Le rapport du service de renseignement allemand BND a évoqué la richesse de généraux qui dissimulent un véritable trésor de guerre estimé à plusieurs milliards de dollars placés dans des paradis fiscaux en Europe, au Moyen-Orient, en Amériques-latine et dans les caraïbes. En ce sens, de nombreuses pratiques se sont développées et banalisées depuis les années 70, renforcées pendant la période dite d’économie de marché. Durant la présidence d’Abdelaziz  Bouteflika, l’évaporation d’environ 1200 milliards, selon plusieurs économistes algériens, n’ont jamais vu le chemin du retour malgré les promesses de restituer « l’argent volé à l’étranger » et « nous savons où il est placé » et « nous avons un plan pour les récupérer », affirmations du président Abdelmadjid Tebboun dans un entretien officiel télévisé accordé au journaliste Khaled Drareni. Son confrère directeur de Radio M (Maghreb Émergent), Ihsen Elkadi actuellement emprisonné notament à cause de ses déclarations dans lesquelles il affirme que le président AT, pour des raisons électoralistes, ne pourra jamais récupérer l’argent subtilisé et blanchi. À ce propos, Le rapport du BND a révélé l’augmentation significative de la fortune d’Abdelmadjid Tebboun estimée à 8,5 milliards de dollars.

Cette pratique fut autrefois inaugurée par la disparition mystérieuse du trésor du FLN, butin de la guerre de libération et des cotisations des travailleurs immigrés et des étudiants. Rappelons, pour l’histoire, l’affaire de trafic international de devises entre Alger, Paris et Genève qui implique de hauts dignitaires algériens tels que le colonel Ahmed Draïa alors DGSN (Directeur Général de la Sûreté Nationale). Cela défraie la chronique, le Tribunal fédéral de Lausanne, en 1975, va notamment condamner à 5 ans de prison ferme le directeur technique de l’UBS (Union des Banques Suisses).

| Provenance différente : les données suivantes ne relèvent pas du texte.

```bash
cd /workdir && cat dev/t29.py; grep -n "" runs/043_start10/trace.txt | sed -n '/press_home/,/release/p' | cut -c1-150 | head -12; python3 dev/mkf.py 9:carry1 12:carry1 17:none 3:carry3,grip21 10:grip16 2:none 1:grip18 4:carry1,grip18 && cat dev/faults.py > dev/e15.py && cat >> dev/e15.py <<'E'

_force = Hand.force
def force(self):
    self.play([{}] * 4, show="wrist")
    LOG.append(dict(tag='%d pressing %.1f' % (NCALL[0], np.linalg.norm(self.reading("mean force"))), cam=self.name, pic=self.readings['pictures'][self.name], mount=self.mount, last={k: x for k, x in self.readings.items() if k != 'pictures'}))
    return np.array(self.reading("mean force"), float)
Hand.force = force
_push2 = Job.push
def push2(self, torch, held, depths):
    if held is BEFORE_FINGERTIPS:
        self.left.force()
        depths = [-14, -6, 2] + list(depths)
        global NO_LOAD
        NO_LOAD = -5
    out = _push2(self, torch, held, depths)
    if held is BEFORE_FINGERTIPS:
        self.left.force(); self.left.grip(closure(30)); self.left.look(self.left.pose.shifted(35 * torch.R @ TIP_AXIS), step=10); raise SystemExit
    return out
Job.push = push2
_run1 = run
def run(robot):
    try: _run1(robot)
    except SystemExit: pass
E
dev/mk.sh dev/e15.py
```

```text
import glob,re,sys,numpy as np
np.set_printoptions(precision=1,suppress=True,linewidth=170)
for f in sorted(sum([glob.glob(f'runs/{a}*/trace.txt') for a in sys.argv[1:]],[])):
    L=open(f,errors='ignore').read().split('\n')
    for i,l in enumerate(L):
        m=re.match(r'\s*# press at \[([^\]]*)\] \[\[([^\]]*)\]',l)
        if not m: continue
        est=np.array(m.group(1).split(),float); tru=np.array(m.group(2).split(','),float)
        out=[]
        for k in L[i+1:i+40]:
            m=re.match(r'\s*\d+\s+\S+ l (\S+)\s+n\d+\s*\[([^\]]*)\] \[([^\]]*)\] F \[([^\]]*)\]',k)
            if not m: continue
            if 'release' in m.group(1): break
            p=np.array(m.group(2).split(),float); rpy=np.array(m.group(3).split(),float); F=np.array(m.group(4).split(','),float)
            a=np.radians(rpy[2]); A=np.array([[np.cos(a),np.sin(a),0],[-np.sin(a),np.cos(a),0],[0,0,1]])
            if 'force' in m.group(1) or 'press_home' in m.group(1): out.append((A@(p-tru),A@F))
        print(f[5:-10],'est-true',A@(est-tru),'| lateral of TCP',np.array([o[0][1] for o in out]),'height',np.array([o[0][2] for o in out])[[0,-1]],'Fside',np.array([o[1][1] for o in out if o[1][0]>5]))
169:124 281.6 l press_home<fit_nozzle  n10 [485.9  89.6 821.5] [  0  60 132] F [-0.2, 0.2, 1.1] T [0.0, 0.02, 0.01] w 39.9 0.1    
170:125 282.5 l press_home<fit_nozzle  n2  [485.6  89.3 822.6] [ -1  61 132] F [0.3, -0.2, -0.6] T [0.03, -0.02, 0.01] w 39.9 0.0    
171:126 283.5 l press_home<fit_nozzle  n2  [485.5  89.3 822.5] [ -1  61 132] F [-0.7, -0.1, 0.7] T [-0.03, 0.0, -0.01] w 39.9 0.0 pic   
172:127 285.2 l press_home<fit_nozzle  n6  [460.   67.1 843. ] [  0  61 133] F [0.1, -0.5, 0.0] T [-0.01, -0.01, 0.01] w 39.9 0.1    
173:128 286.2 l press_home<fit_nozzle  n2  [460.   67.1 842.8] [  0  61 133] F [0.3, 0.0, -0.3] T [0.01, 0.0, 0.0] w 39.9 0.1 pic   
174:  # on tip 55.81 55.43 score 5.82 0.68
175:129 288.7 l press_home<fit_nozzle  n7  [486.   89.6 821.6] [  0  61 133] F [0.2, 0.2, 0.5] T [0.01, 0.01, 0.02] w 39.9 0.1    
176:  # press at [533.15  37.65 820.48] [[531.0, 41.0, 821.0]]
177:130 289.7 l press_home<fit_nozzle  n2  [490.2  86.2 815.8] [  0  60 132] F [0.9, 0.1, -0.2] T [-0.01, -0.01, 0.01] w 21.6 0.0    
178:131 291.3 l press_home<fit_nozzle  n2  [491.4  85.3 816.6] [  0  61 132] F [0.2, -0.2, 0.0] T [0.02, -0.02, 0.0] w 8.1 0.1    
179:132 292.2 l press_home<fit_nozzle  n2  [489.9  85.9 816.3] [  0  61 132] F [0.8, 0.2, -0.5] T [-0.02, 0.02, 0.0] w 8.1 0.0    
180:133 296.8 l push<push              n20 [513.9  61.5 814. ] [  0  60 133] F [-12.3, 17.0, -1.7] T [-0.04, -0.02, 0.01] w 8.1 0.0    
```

Ainsi, selon l’ex-rédacteur en chef de la revue de l’armée El-Djeich, Hichem Aboud, une partie des hauts gradés des Taggarins (MDN d’Alger) aurait accumulé une fortune colossale évaluée à plusieurs milliards de dollars répartie sur plusieurs comptes en Afrique du Sud, en Suisse, au Panama, etc. Le journaliste a décrypté le rapport de la BND et les recherches des grands centres turcs qui ont couvert une période de trois ans. L’incarcération à Blida de centaines d’officiers dont les avoirs en milliards restent encore dispersés dans la nature, n’est motivée que par des règlements de compte entre clans rivaux de l’ANP dans leur lutte pour le pouvoir et non pas en raison d’une quelconque opération anti-corruption, partie émergée de l’iceberg, sachant que la réalité dépasse la fiction.

Les habitants du Sahara, désignés avec cynisme par le terme de « Baqui el bled » (« le reste du pays ») à la télévision algérienne, demeurent les grands laissés-pour-compte spoliés des richesses de leur propre terre natale.